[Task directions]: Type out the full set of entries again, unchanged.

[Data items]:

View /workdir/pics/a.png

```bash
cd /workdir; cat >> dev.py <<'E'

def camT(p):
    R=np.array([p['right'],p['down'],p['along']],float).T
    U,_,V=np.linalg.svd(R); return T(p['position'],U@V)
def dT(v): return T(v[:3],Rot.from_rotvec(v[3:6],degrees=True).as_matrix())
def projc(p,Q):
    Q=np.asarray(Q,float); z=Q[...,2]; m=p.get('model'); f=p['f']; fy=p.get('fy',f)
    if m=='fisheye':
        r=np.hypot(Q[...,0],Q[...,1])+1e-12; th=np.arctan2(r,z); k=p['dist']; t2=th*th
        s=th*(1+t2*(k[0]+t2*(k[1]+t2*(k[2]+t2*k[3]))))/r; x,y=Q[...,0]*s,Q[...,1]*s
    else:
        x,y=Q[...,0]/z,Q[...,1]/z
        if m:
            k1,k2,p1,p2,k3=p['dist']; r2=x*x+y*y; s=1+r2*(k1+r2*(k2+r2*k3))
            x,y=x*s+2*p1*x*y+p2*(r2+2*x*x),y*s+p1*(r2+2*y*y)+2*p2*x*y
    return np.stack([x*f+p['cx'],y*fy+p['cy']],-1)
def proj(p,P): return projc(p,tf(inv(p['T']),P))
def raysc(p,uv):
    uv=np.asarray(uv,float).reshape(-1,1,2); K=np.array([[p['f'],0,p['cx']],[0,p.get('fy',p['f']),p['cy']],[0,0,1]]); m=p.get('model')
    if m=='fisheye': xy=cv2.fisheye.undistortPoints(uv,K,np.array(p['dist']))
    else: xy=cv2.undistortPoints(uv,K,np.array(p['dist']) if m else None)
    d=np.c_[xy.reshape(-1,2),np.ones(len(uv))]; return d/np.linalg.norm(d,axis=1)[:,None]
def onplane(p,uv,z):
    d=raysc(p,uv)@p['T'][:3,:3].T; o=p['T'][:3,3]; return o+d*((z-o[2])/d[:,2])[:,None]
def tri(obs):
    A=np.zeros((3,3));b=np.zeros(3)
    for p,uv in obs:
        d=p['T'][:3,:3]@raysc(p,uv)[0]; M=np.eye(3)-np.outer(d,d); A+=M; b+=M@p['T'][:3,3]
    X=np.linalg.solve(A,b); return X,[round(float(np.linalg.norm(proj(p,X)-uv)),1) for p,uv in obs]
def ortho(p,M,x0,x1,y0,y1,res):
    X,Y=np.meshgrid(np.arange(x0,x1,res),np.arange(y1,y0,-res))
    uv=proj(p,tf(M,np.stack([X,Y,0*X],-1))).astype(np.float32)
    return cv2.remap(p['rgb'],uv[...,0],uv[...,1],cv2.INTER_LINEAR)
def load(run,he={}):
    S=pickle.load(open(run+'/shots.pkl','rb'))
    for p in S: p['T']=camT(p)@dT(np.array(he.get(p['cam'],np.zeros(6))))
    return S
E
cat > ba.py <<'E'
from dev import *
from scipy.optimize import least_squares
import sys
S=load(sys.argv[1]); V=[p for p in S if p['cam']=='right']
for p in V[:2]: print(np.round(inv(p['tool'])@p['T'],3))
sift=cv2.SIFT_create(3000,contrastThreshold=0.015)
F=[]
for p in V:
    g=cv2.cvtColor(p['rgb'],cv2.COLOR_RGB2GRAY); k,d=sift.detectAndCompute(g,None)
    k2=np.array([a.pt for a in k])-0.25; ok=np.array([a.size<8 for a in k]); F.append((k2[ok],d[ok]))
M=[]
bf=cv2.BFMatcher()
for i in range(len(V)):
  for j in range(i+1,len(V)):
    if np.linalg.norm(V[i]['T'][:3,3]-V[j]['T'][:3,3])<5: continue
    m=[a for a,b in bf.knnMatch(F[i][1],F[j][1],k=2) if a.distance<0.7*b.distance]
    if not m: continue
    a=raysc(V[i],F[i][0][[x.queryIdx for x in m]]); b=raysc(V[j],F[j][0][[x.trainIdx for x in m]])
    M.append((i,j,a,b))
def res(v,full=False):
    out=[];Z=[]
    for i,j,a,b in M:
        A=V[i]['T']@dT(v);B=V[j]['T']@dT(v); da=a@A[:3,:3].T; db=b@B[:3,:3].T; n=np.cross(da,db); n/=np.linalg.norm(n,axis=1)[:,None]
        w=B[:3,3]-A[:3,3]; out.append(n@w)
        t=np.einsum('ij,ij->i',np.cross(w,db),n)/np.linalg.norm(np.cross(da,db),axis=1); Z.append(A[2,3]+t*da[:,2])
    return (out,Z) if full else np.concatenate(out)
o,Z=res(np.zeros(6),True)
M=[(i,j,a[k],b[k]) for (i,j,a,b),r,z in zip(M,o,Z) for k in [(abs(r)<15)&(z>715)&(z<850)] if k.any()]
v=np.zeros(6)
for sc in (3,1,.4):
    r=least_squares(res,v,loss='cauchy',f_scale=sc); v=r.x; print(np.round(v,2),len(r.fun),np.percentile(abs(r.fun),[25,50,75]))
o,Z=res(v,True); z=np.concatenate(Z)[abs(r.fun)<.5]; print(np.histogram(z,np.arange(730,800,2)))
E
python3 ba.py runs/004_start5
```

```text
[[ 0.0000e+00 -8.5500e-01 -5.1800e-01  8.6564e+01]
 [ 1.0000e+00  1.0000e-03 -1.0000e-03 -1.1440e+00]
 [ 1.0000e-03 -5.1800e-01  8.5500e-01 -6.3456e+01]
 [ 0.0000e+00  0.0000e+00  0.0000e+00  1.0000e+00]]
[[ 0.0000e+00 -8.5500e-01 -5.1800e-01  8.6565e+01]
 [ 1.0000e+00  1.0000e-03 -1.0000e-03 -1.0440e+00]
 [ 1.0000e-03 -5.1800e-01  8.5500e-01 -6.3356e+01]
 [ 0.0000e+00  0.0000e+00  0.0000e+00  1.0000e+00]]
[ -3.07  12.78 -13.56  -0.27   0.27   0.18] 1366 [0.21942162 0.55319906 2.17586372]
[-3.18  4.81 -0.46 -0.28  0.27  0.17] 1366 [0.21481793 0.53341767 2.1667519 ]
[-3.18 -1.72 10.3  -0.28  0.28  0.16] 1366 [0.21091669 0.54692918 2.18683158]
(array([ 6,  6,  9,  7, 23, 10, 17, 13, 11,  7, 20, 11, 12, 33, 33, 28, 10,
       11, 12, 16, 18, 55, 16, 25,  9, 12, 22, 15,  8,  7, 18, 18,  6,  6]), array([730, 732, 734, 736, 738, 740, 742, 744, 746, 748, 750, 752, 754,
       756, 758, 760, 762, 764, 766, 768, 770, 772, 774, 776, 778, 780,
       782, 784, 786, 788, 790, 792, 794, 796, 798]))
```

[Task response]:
View /workdir/pics/a.png

```bash
cd /workdir; cat >> dev.py <<'E'

def camT(p):
    R=np.array([p['right'],p['down'],p['along']],float).T
    U,_,V=np.linalg.svd(R); return T(p['position'],U@V)
def dT(v): return T(v[:3],Rot.from_rotvec(v[3:6],degrees=True).as_matrix())
def projc(p,Q):
    Q=np.asarray(Q,float); z=Q[...,2]; m=p.get('model'); f=p['f']; fy=p.get('fy',f)
    if m=='fisheye':
        r=np.hypot(Q[...,0],Q[...,1])+1e-12; th=np.arctan2(r,z); k=p['dist']; t2=th*th
        s=th*(1+t2*(k[0]+t2*(k[1]+t2*(k[2]+t2*k[3]))))/r; x,y=Q[...,0]*s,Q[...,1]*s
    else:
        x,y=Q[...,0]/z,Q[...,1]/z
        if m:
            k1,k2,p1,p2,k3=p['dist']; r2=x*x+y*y; s=1+r2*(k1+r2*(k2+r2*k3))
            x,y=x*s+2*p1*x*y+p2*(r2+2*x*x),y*s+p1*(r2+2*y*y)+2*p2*x*y
    return np.stack([x*f+p['cx'],y*fy+p['cy']],-1)
def proj(p,P): return projc(p,tf(inv(p['T']),P))
def raysc(p,uv):
    uv=np.asarray(uv,float).reshape(-1,1,2); K=np.array([[p['f'],0,p['cx']],[0,p.get('fy',p['f']),p['cy']],[0,0,1]]); m=p.get('model')
    if m=='fisheye': xy=cv2.fisheye.undistortPoints(uv,K,np.array(p['dist']))
    else: xy=cv2.undistortPoints(uv,K,np.array(p['dist']) if m else None)
    d=np.c_[xy.reshape(-1,2),np.ones(len(uv))]; return d/np.linalg.norm(d,axis=1)[:,None]
def onplane(p,uv,z):
    d=raysc(p,uv)@p['T'][:3,:3].T; o=p['T'][:3,3]; return o+d*((z-o[2])/d[:,2])[:,None]
def tri(obs):
    A=np.zeros((3,3));b=np.zeros(3)
    for p,uv in obs:
        d=p['T'][:3,:3]@raysc(p,uv)[0]; M=np.eye(3)-np.outer(d,d); A+=M; b+=M@p['T'][:3,3]
    X=np.linalg.solve(A,b); return X,[round(float(np.linalg.norm(proj(p,X)-uv)),1) for p,uv in obs]
def ortho(p,M,x0,x1,y0,y1,res):
    X,Y=np.meshgrid(np.arange(x0,x1,res),np.arange(y1,y0,-res))
    uv=proj(p,tf(M,np.stack([X,Y,0*X],-1))).astype(np.float32)
    return cv2.remap(p['rgb'],uv[...,0],uv[...,1],cv2.INTER_LINEAR)
def load(run,he={}):
    S=pickle.load(open(run+'/shots.pkl','rb'))
    for p in S: p['T']=camT(p)@dT(np.array(he.get(p['cam'],np.zeros(6))))
    return S
E
cat > ba.py <<'E'
from dev import *
from scipy.optimize import least_squares
import sys
S=load(sys.argv[1]); V=[p for p in S if p['cam']=='right']
for p in V[:2]: print(np.round(inv(p['tool'])@p['T'],3))
sift=cv2.SIFT_create(3000,contrastThreshold=0.015)
F=[]
for p in V:
    g=cv2.cvtColor(p['rgb'],cv2.COLOR_RGB2GRAY); k,d=sift.detectAndCompute(g,None)
    k2=np.array([a.pt for a in k])-0.25; ok=np.array([a.size<8 for a in k]); F.append((k2[ok],d[ok]))
M=[]
bf=cv2.BFMatcher()
for i in range(len(V)):
  for j in range(i+1,len(V)):
    if np.linalg.norm(V[i]['T'][:3,3]-V[j]['T'][:3,3])<5: continue
    m=[a for a,b in bf.knnMatch(F[i][1],F[j][1],k=2) if a.distance<0.7*b.distance]
    if not m: continue
    a=raysc(V[i],F[i][0][[x.queryIdx for x in m]]); b=raysc(V[j],F[j][0][[x.trainIdx for x in m]])
    M.append((i,j,a,b))
def res(v,full=False):
    out=[];Z=[]
    for i,j,a,b in M:
        A=V[i]['T']@dT(v);B=V[j]['T']@dT(v); da=a@A[:3,:3].T; db=b@B[:3,:3].T; n=np.cross(da,db); n/=np.linalg.norm(n,axis=1)[:,None]
        w=B[:3,3]-A[:3,3]; out.append(n@w)
        t=np.einsum('ij,ij->i',np.cross(w,db),n)/np.linalg.norm(np.cross(da,db),axis=1); Z.append(A[2,3]+t*da[:,2])
    return (out,Z) if full else np.concatenate(out)
o,Z=res(np.zeros(6),True)
M=[(i,j,a[k],b[k]) for (i,j,a,b),r,z in zip(M,o,Z) for k in [(abs(r)<15)&(z>715)&(z<850)] if k.any()]
v=np.zeros(6)
for sc in (3,1,.4):
    r=least_squares(res,v,loss='cauchy',f_scale=sc); v=r.x; print(np.round(v,2),len(r.fun),np.percentile(abs(r.fun),[25,50,75]))
o,Z=res(v,True); z=np.concatenate(Z)[abs(r.fun)<.5]; print(np.histogram(z,np.arange(730,800,2)))
E
python3 ba.py runs/004_start5
```

```text
[[ 0.0000e+00 -8.5500e-01 -5.1800e-01  8.6564e+01]
 [ 1.0000e+00  1.0000e-03 -1.0000e-03 -1.1440e+00]
 [ 1.0000e-03 -5.1800e-01  8.5500e-01 -6.3456e+01]
 [ 0.0000e+00  0.0000e+00  0.0000e+00  1.0000e+00]]
[[ 0.0000e+00 -8.5500e-01 -5.1800e-01  8.6565e+01]
 [ 1.0000e+00  1.0000e-03 -1.0000e-03 -1.0440e+00]
 [ 1.0000e-03 -5.1800e-01  8.5500e-01 -6.3356e+01]
 [ 0.0000e+00  0.0000e+00  0.0000e+00  1.0000e+00]]
[ -3.07  12.78 -13.56  -0.27   0.27   0.18] 1366 [0.21942162 0.55319906 2.17586372]
[-3.18  4.81 -0.46 -0.28  0.27  0.17] 1366 [0.21481793 0.53341767 2.1667519 ]
[-3.18 -1.72 10.3  -0.28  0.28  0.16] 1366 [0.21091669 0.54692918 2.18683158]
(array([ 6,  6,  9,  7, 23, 10, 17, 13, 11,  7, 20, 11, 12, 33, 33, 28, 10,
       11, 12, 16, 18, 55, 16, 25,  9, 12, 22, 15,  8,  7, 18, 18,  6,  6]), array([730, 732, 734, 736, 738, 740, 742, 744, 746, 748, 750, 752, 754,
       756, 758, 760, 762, 764, 766, 768, 770, 772, 774, 776, 778, 780,
       782, 784, 786, 788, 790, 792, 794, 796, 798]))
```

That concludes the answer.